Moratinos dice que trabajará por una "reformulación" de la Agenda de Lisboa ante la crisis económica

Durante la Presidencia europea de España en el primer semestre de 2010

El ministro de Asuntos Exteriores y de Cooperación, Miguel Ángel Moratinos, dijo hoy que el "nuevo ciclo de la economía internacional" hace "imprescindible una reformulación en profundidad de la 'Agenda de Lisboa'", que España impulsará durante la Presidencia Europea que ejercerá en el primer semestre de 2010.

Moratinos hizo esta consideración durante su intervención ante la Comisión Mixta para la Unión Europea que se desarrolló hoy en el Congreso de los Diputados.

El jefe de la diplomacia española indicó que "el cambio de ciclo" iniciado en EEUU con la crisis del mercado de las hipotecas y la "fuerte devaluación del dólar, paralelo a la subida de precios de los hidrocarburos y los alimentos" han hecho "imprescindible una reformulación en profundidad de la 'Agenda de Lisboa'".
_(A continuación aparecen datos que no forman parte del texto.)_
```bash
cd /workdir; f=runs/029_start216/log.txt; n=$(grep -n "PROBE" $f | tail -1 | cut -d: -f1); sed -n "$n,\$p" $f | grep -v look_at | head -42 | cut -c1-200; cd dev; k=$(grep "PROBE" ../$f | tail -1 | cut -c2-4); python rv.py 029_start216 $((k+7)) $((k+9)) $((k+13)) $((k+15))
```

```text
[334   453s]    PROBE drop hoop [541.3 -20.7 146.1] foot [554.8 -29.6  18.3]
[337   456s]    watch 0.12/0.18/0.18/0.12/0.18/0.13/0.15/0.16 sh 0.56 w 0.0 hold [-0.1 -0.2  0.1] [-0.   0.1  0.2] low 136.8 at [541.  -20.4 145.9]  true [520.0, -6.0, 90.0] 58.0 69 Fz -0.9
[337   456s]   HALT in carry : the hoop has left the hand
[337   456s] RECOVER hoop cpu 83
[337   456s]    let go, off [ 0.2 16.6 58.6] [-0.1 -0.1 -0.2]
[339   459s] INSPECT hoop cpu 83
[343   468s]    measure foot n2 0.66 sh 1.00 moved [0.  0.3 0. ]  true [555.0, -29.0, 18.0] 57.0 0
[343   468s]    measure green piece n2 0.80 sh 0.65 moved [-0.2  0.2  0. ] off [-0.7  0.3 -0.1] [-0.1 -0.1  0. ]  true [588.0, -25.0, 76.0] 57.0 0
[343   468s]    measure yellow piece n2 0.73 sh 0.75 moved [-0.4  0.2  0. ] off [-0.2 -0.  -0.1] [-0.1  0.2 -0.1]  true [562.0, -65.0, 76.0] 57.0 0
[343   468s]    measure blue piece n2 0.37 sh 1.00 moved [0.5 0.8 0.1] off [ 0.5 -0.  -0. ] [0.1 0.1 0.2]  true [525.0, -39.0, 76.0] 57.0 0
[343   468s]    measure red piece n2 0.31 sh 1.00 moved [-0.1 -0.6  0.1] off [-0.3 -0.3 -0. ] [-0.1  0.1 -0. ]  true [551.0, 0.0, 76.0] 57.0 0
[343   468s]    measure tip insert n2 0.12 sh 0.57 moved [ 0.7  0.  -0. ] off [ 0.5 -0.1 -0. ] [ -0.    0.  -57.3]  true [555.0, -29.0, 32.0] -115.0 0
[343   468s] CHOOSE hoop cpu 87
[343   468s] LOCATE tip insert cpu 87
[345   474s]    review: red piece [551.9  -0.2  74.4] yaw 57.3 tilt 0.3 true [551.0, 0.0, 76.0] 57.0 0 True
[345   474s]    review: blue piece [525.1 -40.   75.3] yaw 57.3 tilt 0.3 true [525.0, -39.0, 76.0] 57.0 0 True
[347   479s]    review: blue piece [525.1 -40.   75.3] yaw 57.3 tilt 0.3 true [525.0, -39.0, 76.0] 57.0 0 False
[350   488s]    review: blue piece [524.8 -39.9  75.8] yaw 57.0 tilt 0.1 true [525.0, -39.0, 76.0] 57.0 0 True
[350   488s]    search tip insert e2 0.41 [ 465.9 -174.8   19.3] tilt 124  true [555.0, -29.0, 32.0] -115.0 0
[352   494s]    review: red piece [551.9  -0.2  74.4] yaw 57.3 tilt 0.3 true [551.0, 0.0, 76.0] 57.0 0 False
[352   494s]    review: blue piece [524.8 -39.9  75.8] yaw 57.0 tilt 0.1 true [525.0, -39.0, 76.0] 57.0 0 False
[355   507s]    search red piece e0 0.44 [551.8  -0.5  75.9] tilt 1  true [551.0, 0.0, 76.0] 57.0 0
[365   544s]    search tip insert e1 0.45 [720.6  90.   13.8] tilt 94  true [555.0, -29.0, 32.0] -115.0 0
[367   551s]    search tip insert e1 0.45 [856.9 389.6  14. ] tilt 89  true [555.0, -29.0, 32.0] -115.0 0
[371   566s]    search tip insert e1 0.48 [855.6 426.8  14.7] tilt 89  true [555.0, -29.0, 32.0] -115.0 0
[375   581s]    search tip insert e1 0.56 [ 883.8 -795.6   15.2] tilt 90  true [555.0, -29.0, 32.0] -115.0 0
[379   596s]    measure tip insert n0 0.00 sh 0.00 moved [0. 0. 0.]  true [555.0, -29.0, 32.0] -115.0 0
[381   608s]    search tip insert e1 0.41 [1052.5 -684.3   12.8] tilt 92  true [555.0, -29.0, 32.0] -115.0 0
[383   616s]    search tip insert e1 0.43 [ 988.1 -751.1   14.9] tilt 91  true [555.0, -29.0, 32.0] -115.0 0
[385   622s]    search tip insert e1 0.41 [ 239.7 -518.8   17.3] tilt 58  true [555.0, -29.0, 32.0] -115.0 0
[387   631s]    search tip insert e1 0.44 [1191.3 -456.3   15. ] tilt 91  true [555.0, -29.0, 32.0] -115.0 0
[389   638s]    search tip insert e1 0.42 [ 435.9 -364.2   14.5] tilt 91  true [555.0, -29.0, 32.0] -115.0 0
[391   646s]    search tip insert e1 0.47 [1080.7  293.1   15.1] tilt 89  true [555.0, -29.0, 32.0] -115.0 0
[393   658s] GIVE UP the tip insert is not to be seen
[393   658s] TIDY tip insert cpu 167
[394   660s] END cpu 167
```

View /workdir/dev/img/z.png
Moratinos señaló que es preciso colocar a las economías europeas en situación de hacer frente en las "mejores condiciones" a la nueva coyuntura internacional y al mismo tiempo seguir fieles al modelo económico basado en una alta productividad capaz de sostener el modelo social europeo.

España está "comprometida" con el proyecto de una Europa "más eficaz, más integrada, más solidaria y más próspera, que actúa con mayor relevancia y que promueve la paz y la estabilidad", añadió.

Moratinos subrayó que Europa se encuentra en un "momento histórico clave" y la futura "Agenda de Madrid' debe ser la concreción de una "hoja de ruta".

El ministro de Asuntos Exteriores ofreció "consenso" para los puntos clave sobre la Unión Europea que España abordará en esta legislatura, que son la ratificación del Tratado de Lisboa, los ejes prioritarios de la agenda de la Unión para la Presidencia española, la participación "activa" de la revisión del presupuesto comunitario y fortalecer los vínculos con Iberoamérica.

Además, se mostró confiado en que el 1 de enero de 2009 se hayan podido adoptar las reformas legales necesarias para que las Cortes puedan ratificar el Tratado de Lisboa.